My 9mm Parabellum handloading efforts are in the opposite direction. Why would anyone want mild 9mm ammunition? Four of my 9mm pistols date from the World War II years. One is a 1938 vintage German P08 Luger. Two are Hi-Powers (aka P35s). One of the Hi-Powers was made by the John Inglis Company of Canada and the other by Fabrique Nationale (FN) in Belgium. Both date from 1944. The fourth one is a German P38 dating from 1943.
German P38. Note the double-action trigger.
These pistols are all collectibles, meaning their value ranges are considerably higher than the average modern 9mm semiauto. I want not, nor need hot 9mm handloads or JHP bullets. In fact, my Luger is so finicky about ammunition that feeding with most modern JHP factory loads is problematic. What I do want for these World War II 9mm semiautos is ammunition that functions reliably, gives reasonable accuracy and wears them minimally. Furthermore, I want a handload combination that does all those things in all four pistols. Hence, my reason for loading the hundreds of rounds for this article and test firing them over a period of months in all four of my World War II vintage 9mms.

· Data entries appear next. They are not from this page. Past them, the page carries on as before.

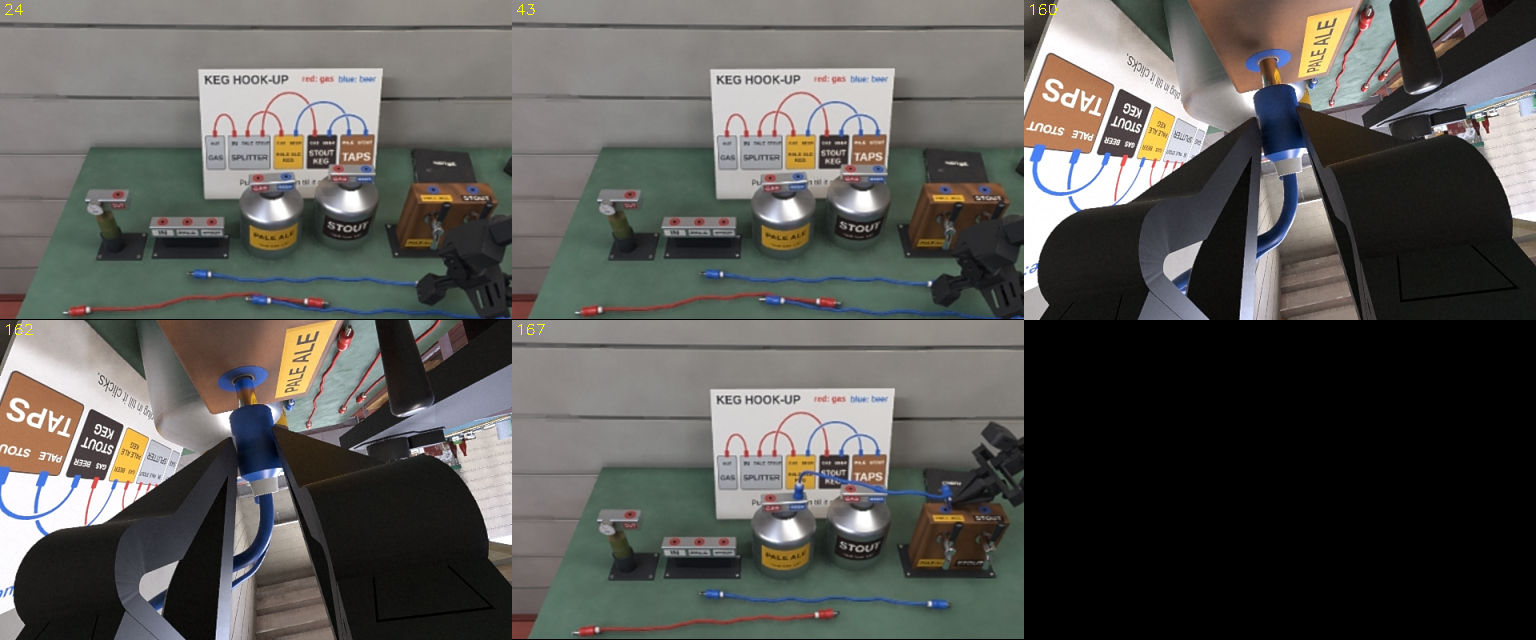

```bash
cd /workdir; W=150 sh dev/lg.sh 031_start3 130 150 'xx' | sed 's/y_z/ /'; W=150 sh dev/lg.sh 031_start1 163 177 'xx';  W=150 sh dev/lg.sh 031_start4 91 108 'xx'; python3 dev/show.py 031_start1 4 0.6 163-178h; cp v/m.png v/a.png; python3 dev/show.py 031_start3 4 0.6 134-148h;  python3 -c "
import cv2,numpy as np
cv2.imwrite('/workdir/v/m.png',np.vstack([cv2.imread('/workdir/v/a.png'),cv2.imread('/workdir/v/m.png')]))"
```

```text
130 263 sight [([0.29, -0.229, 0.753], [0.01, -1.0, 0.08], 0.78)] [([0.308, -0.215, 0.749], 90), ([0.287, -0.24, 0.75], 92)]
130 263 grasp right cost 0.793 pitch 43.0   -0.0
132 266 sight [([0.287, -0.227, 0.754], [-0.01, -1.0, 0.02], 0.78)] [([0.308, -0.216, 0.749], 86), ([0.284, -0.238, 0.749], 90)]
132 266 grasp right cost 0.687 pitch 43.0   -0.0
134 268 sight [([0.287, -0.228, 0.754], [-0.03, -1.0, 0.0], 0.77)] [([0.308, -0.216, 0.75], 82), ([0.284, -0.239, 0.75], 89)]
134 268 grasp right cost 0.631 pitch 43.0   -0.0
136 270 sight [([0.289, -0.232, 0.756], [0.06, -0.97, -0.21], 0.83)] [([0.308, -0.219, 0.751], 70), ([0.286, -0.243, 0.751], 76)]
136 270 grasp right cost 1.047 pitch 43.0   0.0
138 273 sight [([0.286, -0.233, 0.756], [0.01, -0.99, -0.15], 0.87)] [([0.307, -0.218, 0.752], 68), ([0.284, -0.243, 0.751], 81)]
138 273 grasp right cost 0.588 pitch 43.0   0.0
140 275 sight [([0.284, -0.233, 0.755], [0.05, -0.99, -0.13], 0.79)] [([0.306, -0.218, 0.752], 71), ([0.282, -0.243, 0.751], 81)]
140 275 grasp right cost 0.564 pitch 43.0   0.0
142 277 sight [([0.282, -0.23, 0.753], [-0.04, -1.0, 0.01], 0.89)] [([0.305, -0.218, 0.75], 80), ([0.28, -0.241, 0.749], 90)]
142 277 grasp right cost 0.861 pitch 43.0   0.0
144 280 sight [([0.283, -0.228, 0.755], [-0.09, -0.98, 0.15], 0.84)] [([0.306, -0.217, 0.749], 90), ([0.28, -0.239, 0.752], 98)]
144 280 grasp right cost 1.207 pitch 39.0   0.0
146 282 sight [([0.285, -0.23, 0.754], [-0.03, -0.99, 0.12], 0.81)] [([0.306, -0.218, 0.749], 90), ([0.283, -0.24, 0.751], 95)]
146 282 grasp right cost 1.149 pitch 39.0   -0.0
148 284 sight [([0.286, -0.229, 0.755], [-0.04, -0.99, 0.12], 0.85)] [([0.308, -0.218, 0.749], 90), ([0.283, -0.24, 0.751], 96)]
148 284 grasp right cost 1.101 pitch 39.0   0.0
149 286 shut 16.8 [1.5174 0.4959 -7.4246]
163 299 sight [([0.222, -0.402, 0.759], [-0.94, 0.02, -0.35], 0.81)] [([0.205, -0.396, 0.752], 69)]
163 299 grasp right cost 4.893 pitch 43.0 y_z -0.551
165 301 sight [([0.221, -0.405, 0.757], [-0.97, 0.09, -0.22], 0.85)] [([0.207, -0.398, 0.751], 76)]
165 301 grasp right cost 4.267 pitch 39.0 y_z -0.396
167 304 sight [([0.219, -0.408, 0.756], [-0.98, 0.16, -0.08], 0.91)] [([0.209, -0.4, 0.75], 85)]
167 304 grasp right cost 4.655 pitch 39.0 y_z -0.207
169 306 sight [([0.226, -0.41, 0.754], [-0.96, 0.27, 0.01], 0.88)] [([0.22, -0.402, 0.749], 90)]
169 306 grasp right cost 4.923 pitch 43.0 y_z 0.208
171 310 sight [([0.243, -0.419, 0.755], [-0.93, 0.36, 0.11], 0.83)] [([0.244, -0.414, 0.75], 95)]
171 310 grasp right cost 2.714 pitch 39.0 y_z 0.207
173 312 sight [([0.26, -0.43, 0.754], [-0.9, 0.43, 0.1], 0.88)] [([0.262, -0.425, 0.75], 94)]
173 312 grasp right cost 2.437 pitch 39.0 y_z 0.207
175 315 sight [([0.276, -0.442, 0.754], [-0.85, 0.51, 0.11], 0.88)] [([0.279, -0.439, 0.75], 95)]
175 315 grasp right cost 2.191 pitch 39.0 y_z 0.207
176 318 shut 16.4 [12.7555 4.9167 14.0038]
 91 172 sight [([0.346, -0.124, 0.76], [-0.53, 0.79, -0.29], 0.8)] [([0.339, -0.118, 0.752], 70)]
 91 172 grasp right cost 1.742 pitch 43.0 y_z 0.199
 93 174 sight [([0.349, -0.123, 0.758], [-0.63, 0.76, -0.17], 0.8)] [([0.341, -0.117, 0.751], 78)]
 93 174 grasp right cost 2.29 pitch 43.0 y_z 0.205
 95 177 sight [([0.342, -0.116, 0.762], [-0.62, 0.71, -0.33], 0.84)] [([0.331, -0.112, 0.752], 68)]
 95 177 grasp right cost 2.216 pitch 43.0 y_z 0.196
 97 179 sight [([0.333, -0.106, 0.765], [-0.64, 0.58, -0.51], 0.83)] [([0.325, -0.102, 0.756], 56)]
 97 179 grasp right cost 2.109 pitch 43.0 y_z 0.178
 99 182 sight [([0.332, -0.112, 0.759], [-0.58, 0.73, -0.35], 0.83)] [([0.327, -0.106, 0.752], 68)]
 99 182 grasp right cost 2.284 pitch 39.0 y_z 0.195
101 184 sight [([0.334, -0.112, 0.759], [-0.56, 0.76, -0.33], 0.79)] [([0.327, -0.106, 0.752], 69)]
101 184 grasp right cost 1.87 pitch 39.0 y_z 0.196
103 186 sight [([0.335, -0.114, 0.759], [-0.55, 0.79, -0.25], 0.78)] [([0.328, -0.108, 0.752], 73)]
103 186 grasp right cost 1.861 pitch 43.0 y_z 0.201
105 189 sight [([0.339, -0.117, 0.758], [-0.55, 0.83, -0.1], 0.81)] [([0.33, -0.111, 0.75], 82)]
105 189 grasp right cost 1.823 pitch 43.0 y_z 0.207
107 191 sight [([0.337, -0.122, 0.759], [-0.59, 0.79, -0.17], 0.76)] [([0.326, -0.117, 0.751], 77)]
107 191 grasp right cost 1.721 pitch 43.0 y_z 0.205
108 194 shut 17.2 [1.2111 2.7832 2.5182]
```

German P08 Luger. Note the dovetailed front sight.
Let’s start with a little 9mm military history. In 1900 came the 7.65mm (.30) Luger cartridge with its bottlenecked cases carrying 93-grain, .308-inch full metal jacket (FMJ) bullets. By 1902, designers using that case head straightened the body – more or less. It actually tapers .011 inch from rim to mouth in its .754-inch length. The new case accepted bullets of .354/.355 inches in diameter (aka 9mm). The name given to the new round was 9mm Parabellum, which is Latin literally meaning “to prepare for war.” Americans seem more likely to refer to it as 9mm Luger as I will do from here on. Trying to pin down the exact military ballistics of 9mm Luger is nigh on impossible because the cartridge has been used and is still being used by military organizations literally around the world. Some sources list 115-grain FMJ bullets at 1,250 feet per second (fps), some say 124-grain FMJs at the same speed and others rate velocity at 1,300 fps with 115-grain FMJs.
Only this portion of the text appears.